A prospective issuer must be a joint stock limited company incorporated under the PRC Company Law and have more than five promoters, more than half of which shall have their domicile within the territory of the PRC. In accordance with the State Council's Regulations Concerning the Listing of Foreign Investment Shares inside China by a Joint Stock Limited Company promulgated by the State Council on December 25, 1995, the following requirements must be met for a joint stock limited company established by the means of promotion to apply for issuing B shares:

  1. The use of the proceeds must be in line with the State industry policy;

  2. Must comply with the State's regulations concerning the approval of project proposals for fixed asset investment;

  3. Must comply with the State's regulations concerning the use of foreign investment;

  4. The total share capital subscribed for by the promoters is no less than 35% of the total share capital that the prospective issuer intends to issue;

  5. The total amount of the sponsor's capital contributions is no less than RMB 150 million;

  6. The number of shares to be issued to the public accounts for more than 25% of the total number of shares of the issuers; where the total share capital to be issued exceeds RMB 400 million, the ratio of the shares that prospective issuer intends to issue to the public must be more than 15%;

  7. With respect to an existing enterprise restructured into an issuer, or a State-owned enterprise acting as the main promoter of the issuer, it must not have committed any material illegal acts during the last three years;

  8. With respect to an existing enterprise restructured into an issuer, or a State-owned enterprise acting as the main sponsor of an issuer, it have profits for the last three consecutive years.

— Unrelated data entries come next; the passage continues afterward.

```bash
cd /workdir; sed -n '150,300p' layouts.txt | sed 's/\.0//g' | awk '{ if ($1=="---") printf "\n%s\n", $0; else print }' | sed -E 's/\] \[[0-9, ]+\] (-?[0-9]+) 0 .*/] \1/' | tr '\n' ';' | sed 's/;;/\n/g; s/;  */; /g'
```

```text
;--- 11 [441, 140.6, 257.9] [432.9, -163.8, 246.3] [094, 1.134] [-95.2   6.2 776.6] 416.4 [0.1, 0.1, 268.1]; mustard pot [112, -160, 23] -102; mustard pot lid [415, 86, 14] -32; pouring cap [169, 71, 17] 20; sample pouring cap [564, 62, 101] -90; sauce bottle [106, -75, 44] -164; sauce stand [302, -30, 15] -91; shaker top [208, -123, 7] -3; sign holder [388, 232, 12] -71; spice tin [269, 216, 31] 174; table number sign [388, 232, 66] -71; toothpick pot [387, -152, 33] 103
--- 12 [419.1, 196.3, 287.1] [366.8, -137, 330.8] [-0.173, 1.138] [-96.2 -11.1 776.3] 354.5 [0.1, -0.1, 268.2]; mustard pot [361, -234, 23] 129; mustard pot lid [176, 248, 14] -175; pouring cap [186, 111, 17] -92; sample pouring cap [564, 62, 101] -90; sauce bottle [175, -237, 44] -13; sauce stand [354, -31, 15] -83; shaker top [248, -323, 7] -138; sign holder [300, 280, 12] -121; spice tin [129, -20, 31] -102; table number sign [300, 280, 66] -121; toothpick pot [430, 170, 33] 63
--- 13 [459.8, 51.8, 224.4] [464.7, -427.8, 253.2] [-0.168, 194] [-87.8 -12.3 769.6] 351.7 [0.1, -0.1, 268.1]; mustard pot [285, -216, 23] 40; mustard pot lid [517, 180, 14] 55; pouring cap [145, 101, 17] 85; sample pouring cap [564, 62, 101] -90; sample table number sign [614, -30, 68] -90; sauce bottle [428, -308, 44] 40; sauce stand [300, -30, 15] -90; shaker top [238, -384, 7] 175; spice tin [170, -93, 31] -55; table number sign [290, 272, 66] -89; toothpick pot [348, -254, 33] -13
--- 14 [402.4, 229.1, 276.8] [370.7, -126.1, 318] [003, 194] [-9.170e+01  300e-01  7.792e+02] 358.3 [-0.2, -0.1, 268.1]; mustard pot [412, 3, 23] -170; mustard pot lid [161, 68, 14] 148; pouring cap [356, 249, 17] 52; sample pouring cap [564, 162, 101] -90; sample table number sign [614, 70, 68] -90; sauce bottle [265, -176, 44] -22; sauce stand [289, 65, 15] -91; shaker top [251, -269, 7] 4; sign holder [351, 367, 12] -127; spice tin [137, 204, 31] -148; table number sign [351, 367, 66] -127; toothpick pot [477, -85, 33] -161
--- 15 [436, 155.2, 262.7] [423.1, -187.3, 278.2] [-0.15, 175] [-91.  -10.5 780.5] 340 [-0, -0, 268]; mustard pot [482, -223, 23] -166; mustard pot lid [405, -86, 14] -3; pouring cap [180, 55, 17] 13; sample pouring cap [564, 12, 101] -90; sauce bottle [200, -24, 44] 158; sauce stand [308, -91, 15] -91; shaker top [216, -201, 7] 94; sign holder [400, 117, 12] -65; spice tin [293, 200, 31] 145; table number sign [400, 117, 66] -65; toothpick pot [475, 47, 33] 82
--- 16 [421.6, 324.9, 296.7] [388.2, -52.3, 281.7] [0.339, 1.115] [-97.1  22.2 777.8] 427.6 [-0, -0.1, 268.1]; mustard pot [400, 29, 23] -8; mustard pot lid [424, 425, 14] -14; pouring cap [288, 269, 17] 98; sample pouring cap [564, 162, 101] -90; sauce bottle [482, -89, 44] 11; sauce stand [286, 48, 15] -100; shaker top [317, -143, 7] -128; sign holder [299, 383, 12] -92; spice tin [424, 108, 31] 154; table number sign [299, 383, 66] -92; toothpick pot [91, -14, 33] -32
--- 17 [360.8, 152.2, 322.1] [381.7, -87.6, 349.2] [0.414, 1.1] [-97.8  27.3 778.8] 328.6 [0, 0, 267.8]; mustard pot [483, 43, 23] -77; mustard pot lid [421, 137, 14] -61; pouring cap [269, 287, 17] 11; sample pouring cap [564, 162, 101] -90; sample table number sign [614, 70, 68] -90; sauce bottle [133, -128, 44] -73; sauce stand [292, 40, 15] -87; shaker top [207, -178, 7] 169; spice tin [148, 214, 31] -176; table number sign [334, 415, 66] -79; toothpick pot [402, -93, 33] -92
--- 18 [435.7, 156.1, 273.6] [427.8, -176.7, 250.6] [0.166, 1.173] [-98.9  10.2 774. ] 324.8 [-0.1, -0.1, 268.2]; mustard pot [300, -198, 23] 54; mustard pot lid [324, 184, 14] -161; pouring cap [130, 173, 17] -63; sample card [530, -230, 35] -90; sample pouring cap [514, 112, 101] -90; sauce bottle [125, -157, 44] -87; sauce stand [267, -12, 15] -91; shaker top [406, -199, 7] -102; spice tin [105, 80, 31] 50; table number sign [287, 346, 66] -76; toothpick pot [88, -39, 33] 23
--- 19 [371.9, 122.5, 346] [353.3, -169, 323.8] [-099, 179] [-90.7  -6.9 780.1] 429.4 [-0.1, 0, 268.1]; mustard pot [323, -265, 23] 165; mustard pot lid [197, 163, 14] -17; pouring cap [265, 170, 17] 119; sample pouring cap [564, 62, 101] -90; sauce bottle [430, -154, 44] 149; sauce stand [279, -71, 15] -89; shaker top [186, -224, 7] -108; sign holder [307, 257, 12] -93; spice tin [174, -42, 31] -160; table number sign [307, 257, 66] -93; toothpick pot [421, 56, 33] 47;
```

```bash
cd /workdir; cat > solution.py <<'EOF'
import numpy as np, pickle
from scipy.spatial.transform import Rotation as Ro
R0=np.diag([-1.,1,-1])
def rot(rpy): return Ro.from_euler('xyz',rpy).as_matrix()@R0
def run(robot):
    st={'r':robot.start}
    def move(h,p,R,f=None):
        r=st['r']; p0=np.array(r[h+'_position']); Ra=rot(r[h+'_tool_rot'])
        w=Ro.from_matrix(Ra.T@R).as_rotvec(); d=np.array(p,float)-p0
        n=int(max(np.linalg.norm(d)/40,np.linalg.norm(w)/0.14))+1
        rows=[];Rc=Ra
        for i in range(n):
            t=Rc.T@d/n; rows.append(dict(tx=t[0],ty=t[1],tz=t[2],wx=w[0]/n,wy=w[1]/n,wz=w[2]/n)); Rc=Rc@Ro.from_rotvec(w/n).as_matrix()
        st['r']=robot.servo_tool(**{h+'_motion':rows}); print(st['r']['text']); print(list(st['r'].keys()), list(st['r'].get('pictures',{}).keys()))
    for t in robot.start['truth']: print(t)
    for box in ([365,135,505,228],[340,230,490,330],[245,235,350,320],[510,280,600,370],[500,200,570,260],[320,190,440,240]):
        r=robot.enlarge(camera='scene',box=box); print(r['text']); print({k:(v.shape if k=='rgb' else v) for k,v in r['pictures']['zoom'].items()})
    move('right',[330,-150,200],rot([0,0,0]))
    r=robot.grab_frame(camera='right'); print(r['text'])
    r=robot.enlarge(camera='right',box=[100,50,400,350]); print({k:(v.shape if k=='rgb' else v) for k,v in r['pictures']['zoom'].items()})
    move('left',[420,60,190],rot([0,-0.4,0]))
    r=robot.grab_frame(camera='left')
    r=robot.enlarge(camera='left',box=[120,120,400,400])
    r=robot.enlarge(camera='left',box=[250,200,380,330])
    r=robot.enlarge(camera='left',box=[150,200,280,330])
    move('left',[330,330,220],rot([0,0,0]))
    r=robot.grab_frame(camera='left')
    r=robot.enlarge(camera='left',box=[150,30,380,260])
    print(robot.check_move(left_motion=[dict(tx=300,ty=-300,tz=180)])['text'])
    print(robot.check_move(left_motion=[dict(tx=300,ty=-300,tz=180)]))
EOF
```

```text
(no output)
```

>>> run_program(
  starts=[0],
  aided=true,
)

In addition to the above-stated requirements, the prospective issuer must meet the requirements as specified by the CSRC. For example, the prospective issuer must be independent of the promoters in terms of assets, employees, accounts, organization, and business operations; the substantial shareholders/promoters with a 5% or more interest in the prospective issuer must undertake not to compete with the core business of a prospective issuer; and any connected transactions must be approved by independent directors and shareholders and properly disclosed in the listing documents.